Using transaction functions

'Calls' to your transaction functions are just ordinary transaction entries (lists) like the built-in ones for :db/add and :db/retract:

;;add an entity called :foo
[{:db/id #db/id [:db.part/user]
  :db/ident :foo}]

;;add a transaction function called add-doc
[{:db/id #db/id [:db.part/user]
  :db/ident :add-doc
  :db/fn #db/fn {:lang "java"
                 :params [db e doc]
                 :code "return list(list(\":db/add\", e, \":db/doc\", doc));"}}]

;;calls add-doc in a transaction
[[:add-doc :foo "this is foo's doc"]]
conn.db().entity(":foo").get(":db/doc") -> "this is foo's doc"

In this example 3 transactions are run. The first creates a new entity with an ident of :foo. The second adds a new transaction function to the database called :add-doc. :add-doc takes the db (which it doesn't use), an entity e, and a doc string doc. It returns transaction data that looks like this:

[[:db/add e :db/doc doc]]

Note that, by default, the methods (e.g. list()) of Util and Peer are already statically imported.

The third transaction calls :add-doc to add docs to :foo.

Processing transaction functions

The transaction processor will lookup the function in its :db/fn attribute, and then invoke it, passing the value of the db (currently, as of the beginning of the transaction), followed by the arguments - e.g. f.invoke(db, :foo, "this is foo's doc"). It will then take the result of the call (which is a list of transaction data), and 'splice' it into the transaction where the call was made. The result might contain several transaction entries, and some of them may be transaction function calls. The transaction processor will call these in turn, until the expansion consists only of :db/adds and :db/retracts.

Uses for transaction functions

Transaction functions run on the transactor inside of transactions, and thus can atomically analyze and transform database values. You can use them to ensure atomic read-modify-update processing, and integrity constraints. (To abort a transaction, simply throw an exception).
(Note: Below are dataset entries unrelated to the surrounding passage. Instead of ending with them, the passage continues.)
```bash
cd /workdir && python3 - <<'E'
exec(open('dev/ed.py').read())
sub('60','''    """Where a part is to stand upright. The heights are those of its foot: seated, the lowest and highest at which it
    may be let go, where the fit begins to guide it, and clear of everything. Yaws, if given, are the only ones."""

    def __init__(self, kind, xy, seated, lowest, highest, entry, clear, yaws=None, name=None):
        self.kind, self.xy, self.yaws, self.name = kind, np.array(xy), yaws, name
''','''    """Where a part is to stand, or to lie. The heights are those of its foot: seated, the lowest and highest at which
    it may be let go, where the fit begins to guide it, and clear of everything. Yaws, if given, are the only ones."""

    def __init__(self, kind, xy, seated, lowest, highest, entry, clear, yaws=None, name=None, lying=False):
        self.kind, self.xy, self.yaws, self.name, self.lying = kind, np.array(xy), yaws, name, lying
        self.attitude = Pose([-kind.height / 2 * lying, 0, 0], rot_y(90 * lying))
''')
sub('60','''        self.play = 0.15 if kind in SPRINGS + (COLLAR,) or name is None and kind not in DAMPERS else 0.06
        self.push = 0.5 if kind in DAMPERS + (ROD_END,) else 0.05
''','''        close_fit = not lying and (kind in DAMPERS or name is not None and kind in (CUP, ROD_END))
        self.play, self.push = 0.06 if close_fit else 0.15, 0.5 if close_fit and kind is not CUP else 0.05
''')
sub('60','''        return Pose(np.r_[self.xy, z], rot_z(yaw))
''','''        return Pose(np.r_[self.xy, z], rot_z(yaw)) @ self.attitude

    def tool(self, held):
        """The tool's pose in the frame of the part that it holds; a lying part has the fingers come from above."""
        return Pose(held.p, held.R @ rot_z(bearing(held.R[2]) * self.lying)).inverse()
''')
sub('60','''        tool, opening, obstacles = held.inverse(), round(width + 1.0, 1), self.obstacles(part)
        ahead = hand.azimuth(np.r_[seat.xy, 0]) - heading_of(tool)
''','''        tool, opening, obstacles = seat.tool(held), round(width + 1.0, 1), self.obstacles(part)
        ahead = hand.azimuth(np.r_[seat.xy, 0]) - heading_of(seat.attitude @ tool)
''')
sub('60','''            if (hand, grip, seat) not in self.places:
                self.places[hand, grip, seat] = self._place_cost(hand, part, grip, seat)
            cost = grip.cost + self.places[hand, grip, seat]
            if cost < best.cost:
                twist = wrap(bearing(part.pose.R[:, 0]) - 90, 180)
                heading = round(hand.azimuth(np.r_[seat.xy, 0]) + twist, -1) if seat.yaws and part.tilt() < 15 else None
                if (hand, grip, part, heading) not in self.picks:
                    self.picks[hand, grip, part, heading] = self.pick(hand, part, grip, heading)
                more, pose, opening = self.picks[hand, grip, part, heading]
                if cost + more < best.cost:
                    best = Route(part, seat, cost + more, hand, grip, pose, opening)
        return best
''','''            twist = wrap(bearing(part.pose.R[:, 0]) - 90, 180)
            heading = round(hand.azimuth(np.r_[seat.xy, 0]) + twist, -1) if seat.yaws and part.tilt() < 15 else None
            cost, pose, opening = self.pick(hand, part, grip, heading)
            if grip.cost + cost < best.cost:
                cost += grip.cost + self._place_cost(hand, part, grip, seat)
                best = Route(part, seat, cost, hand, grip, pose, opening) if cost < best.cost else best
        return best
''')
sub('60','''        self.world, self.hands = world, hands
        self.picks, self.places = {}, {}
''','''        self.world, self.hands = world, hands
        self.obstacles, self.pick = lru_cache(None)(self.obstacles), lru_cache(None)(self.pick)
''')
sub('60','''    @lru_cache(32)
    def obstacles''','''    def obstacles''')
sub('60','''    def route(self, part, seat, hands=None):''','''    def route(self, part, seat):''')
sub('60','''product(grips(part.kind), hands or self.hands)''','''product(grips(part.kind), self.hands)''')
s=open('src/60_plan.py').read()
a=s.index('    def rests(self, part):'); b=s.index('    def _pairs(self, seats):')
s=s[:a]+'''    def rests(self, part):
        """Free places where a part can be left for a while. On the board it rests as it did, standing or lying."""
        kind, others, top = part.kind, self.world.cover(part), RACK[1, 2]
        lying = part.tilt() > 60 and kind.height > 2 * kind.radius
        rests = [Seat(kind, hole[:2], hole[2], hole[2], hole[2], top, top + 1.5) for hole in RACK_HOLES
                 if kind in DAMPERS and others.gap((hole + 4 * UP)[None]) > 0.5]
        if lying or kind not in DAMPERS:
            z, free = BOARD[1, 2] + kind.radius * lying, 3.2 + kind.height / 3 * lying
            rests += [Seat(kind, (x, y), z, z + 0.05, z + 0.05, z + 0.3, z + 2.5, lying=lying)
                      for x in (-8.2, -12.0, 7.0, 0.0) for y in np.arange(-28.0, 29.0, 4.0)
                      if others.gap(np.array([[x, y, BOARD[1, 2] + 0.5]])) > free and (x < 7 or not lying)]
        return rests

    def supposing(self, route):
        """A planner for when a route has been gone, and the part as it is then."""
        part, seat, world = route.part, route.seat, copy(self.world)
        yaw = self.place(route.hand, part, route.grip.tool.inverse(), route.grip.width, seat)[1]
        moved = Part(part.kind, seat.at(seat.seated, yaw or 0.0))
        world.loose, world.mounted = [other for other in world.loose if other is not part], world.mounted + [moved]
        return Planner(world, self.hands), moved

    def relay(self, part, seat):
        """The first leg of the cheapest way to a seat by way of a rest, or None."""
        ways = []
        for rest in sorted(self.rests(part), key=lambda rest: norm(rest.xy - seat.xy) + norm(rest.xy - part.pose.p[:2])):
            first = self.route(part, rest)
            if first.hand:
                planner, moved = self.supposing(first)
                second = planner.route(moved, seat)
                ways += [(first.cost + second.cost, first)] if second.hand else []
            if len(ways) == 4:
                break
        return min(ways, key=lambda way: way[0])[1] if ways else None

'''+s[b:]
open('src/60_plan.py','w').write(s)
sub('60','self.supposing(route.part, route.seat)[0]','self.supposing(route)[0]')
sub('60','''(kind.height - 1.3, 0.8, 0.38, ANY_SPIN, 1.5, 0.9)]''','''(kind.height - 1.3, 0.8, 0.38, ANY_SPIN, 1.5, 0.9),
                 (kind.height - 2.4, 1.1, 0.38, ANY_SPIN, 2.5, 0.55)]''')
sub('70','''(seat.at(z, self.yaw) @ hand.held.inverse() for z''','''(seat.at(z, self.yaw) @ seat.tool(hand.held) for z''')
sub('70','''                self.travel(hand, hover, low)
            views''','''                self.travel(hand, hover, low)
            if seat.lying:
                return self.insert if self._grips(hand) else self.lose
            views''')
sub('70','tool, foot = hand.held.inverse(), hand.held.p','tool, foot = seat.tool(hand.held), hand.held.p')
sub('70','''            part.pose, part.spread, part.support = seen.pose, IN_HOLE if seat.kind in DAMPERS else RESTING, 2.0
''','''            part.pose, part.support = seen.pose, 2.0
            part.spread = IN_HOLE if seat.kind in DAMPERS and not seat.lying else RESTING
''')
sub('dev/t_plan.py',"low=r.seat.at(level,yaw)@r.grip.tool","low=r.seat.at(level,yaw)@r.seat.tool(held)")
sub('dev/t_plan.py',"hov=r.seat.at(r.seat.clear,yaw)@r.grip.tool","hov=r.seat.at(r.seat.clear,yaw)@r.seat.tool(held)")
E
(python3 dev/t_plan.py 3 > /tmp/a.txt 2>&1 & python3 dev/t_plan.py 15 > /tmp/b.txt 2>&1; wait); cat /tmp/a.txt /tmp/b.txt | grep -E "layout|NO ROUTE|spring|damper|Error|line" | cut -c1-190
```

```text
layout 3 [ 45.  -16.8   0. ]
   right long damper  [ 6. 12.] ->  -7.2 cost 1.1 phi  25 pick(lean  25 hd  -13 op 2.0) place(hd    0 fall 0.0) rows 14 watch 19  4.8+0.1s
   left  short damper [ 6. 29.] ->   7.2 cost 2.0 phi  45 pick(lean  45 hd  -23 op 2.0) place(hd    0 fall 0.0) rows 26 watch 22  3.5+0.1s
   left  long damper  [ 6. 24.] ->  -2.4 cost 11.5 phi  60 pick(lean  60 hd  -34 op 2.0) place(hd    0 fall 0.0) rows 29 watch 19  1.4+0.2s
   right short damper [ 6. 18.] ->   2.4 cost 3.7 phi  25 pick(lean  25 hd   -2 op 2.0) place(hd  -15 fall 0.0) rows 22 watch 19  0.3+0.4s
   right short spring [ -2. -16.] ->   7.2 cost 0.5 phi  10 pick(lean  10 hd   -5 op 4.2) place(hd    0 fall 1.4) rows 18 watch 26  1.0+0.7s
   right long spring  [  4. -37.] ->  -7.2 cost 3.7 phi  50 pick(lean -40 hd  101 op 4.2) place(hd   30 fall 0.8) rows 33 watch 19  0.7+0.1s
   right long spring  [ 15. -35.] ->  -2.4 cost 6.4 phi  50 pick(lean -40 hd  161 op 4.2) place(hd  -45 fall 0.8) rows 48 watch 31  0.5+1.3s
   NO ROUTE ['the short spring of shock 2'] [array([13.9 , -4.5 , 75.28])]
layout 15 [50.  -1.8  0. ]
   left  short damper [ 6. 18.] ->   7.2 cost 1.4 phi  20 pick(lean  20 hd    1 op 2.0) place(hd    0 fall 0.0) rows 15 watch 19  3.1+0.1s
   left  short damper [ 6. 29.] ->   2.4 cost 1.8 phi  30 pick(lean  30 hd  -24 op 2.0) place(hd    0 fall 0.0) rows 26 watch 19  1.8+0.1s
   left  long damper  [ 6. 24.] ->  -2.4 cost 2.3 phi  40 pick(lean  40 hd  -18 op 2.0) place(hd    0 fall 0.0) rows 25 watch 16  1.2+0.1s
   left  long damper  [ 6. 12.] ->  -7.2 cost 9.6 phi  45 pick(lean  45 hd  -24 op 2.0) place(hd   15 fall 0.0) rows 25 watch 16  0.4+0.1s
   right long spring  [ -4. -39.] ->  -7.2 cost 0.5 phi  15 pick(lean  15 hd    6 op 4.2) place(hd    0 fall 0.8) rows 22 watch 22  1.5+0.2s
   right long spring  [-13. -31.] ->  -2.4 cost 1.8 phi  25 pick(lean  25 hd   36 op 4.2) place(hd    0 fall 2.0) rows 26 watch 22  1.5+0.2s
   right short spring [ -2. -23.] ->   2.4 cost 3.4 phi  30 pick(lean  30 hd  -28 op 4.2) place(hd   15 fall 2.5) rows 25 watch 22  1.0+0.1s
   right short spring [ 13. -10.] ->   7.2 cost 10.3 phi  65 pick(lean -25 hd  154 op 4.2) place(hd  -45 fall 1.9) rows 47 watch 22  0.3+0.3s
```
If you frequently need to create entities with a particular 'shape' you can make constructor-like transaction functions. A transaction function can issue queries on the db value it is passed, and can perform arbitrary logic in the programming language. Note, however, that transaction functions should be pure functions and not be used to produce effects on the transactor. Also note that they are run once only, on the transactor during the transaction. Only the expansions become part of the database and thus the transmission to peers.